Design Idea:
Polarized Connections

   But why would wire benefit from a  polarizing voltage? Yes, there is a capacitance associated with any interconnect, but that capacitance is minor in audio terms and it does need to "form."
  One thought is that polarizing voltage allows the wire to work in a single-ended fashion. Maybe the molecules within the wire resent a reverse in voltage potential, a hysteresis effect of sorts much like that of the permeable metal in the core of an output transformer, which tends to sticks to one polarity and then the other. By placing a polarizing voltage between wires, makes the audio signal ride on top of the 9 volt potential. For example, a 2 volts input signal will appear on the hot lead as a sine wave cresting up to 11 volts and bottoming down to 7 volts, but never swinging negative relative to the ground lead.
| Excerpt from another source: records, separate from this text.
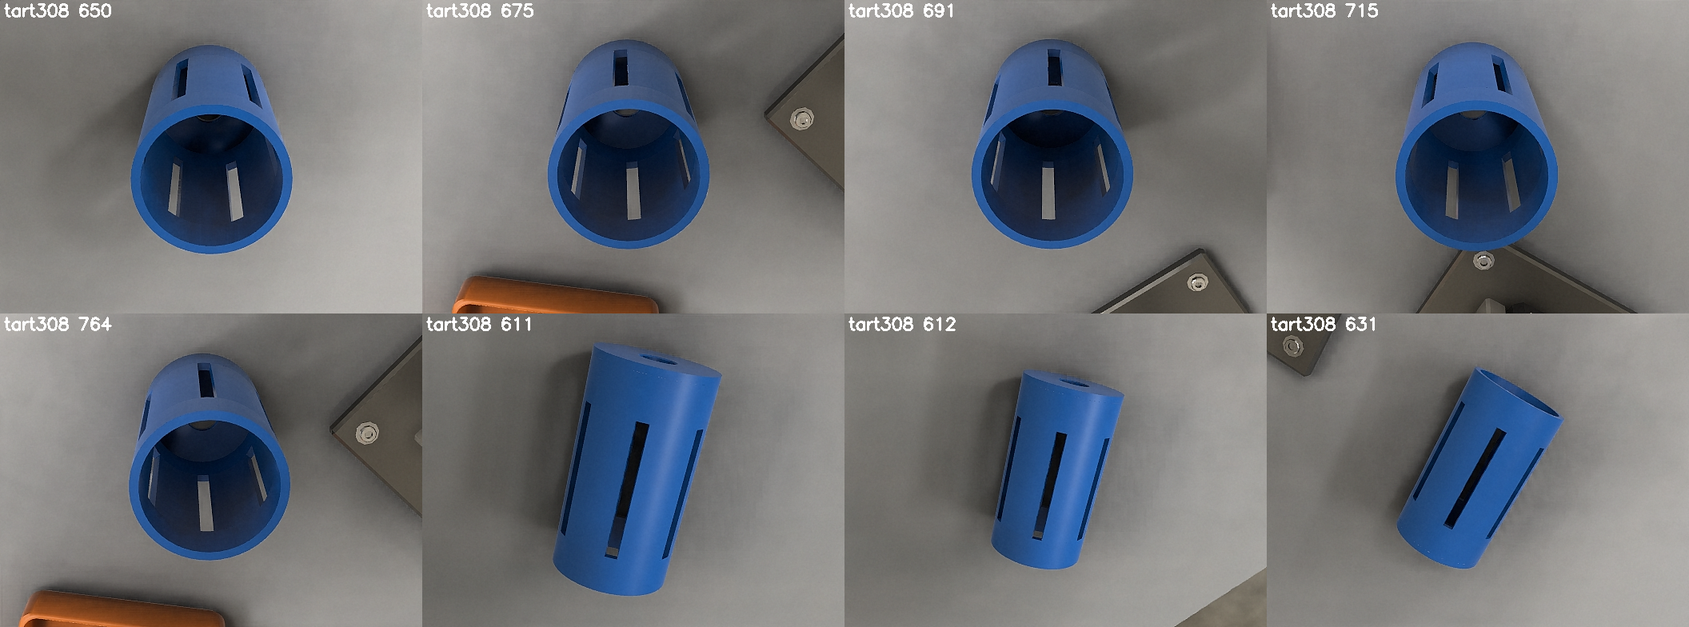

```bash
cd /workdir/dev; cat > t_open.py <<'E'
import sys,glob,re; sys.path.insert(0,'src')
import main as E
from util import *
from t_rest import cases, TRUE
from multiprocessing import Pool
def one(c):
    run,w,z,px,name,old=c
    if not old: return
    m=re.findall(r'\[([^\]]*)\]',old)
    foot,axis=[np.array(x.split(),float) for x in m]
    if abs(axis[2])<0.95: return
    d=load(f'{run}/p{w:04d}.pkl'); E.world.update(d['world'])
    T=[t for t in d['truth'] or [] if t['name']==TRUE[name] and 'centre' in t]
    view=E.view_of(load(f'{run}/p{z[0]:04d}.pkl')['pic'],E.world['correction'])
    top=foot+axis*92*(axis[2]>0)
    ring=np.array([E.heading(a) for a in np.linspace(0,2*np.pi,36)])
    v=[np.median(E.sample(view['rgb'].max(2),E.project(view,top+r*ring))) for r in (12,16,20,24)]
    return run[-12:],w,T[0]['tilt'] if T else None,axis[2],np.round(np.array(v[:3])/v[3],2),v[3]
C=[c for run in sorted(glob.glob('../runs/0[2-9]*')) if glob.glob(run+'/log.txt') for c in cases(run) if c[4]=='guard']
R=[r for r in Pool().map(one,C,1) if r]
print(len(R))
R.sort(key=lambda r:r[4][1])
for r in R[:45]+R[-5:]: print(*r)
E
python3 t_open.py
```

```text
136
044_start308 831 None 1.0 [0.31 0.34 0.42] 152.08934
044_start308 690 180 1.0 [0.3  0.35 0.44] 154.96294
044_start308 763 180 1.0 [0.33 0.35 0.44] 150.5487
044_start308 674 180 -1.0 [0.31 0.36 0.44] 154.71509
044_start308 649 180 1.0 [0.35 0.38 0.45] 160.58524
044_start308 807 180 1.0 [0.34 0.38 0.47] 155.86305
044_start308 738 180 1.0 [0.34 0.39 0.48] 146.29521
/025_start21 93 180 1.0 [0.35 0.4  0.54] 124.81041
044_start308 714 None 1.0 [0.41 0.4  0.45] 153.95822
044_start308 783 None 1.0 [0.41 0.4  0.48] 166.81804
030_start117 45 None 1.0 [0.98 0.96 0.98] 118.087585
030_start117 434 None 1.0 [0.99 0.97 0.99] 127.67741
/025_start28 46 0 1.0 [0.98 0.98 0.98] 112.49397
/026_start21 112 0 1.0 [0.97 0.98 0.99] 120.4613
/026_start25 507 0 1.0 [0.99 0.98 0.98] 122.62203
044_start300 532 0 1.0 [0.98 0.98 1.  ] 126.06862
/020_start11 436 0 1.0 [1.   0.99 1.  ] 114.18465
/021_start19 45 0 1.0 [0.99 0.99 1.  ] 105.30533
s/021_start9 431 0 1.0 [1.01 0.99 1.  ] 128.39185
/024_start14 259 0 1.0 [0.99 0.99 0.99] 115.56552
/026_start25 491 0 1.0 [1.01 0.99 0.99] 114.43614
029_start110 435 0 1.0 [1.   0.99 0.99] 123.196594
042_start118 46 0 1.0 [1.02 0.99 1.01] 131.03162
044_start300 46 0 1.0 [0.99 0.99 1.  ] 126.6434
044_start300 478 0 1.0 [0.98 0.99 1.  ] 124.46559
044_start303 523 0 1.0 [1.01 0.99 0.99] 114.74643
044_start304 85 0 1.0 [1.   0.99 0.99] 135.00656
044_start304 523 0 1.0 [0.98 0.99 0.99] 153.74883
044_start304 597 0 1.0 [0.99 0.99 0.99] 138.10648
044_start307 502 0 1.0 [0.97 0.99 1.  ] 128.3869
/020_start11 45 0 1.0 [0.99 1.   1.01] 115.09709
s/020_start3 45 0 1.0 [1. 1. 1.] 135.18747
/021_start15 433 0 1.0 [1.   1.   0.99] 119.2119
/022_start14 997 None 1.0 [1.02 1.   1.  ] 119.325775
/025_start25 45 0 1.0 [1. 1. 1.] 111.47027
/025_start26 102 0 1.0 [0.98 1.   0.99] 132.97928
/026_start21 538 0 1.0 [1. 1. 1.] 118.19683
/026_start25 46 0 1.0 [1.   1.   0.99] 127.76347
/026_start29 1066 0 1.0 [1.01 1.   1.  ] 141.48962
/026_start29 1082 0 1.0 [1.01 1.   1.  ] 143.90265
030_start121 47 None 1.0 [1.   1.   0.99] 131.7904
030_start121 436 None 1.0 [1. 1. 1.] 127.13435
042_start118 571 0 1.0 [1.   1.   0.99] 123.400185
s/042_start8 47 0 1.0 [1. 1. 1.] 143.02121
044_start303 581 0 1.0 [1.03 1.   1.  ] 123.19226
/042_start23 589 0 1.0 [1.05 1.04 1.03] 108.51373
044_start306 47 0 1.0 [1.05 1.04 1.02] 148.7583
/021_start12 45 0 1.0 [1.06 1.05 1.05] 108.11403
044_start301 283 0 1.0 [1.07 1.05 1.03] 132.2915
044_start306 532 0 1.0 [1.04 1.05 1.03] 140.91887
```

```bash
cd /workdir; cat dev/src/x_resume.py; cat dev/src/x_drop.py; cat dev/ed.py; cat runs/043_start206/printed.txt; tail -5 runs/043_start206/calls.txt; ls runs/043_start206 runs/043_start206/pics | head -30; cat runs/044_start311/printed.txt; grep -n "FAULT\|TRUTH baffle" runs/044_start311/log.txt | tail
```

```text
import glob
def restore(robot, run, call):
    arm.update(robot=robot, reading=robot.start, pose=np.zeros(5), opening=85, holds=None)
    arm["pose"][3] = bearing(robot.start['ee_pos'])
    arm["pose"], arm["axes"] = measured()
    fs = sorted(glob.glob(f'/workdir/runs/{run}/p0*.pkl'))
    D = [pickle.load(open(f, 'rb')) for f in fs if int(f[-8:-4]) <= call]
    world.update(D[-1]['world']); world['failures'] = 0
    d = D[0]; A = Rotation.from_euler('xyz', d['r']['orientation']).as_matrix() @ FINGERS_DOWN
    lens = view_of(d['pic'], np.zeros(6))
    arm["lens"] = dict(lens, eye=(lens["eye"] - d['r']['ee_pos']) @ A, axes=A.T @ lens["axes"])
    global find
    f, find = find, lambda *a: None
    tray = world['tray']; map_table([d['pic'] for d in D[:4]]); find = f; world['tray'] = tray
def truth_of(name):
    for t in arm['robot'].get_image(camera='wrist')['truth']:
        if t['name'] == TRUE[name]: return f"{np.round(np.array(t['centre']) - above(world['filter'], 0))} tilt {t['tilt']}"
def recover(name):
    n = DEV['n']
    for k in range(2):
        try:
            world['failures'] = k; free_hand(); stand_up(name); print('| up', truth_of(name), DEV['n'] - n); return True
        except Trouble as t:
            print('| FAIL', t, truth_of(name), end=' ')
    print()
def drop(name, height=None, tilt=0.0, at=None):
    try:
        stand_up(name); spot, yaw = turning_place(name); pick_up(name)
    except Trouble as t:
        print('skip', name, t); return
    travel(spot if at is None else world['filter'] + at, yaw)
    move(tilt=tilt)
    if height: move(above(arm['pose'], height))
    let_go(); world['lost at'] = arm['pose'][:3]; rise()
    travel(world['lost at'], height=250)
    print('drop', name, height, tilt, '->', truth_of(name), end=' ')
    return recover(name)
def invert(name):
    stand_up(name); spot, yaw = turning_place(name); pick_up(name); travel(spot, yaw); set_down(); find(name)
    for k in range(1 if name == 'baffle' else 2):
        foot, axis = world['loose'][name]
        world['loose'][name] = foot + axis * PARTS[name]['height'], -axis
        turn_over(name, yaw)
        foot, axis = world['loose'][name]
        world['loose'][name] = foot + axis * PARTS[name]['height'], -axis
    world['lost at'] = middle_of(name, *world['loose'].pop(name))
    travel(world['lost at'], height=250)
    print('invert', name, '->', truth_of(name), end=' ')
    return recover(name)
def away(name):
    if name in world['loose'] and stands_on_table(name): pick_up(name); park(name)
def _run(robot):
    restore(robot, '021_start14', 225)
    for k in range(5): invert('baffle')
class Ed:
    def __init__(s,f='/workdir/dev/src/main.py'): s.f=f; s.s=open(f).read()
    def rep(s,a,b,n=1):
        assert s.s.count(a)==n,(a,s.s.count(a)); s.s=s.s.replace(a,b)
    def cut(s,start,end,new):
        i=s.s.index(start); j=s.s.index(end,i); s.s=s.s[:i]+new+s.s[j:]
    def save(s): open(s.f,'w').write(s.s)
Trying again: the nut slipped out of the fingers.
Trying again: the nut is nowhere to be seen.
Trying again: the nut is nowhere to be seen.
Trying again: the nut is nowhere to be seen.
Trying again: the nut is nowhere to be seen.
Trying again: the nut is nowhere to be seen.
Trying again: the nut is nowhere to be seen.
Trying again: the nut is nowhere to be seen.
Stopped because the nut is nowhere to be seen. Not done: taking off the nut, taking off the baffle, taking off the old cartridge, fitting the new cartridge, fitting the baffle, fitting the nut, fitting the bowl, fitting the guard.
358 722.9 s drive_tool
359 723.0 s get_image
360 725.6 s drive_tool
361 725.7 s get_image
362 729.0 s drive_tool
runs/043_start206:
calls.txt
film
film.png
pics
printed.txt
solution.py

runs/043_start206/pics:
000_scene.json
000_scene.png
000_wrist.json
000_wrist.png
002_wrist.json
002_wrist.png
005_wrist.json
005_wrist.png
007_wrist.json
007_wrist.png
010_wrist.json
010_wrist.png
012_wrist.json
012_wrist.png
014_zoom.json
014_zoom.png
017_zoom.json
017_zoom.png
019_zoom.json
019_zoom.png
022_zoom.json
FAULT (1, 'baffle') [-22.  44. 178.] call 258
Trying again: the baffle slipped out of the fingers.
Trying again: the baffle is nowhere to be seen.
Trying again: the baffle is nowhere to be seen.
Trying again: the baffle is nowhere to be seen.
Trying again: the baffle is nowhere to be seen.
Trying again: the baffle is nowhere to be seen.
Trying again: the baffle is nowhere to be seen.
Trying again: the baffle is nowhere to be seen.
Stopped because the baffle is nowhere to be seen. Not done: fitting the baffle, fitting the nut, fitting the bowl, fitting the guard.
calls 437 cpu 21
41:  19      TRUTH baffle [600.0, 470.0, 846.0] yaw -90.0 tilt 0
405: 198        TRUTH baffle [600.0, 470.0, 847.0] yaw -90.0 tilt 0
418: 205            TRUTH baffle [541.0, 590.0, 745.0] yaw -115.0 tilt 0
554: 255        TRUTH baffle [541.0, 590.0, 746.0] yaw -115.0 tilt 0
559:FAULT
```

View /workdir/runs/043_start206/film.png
   The analogy that comes to mind is that of a Class A amplifier vs. a Class B amplifier. Without the polarizing voltage, the interconnect leads are like the output devices of a Class B amplifier in that in the absence of a signal they remain dormant, but with signal they become active. On the other hand, with the polarizing voltage, the interconnect leads are like the output devices of a Class A amplifier in that they remain constantly on.
   I admit that this is a stretch, but maybe something like this is going on in most tube audio circuits in that the high-voltage, single-polarity power supply that is the norm and single-ended topology of most of circuitry combine to unintentionally polarize most of the components and allow only unidirectional current flow through these devices. Maybe all wires should carry some idle current?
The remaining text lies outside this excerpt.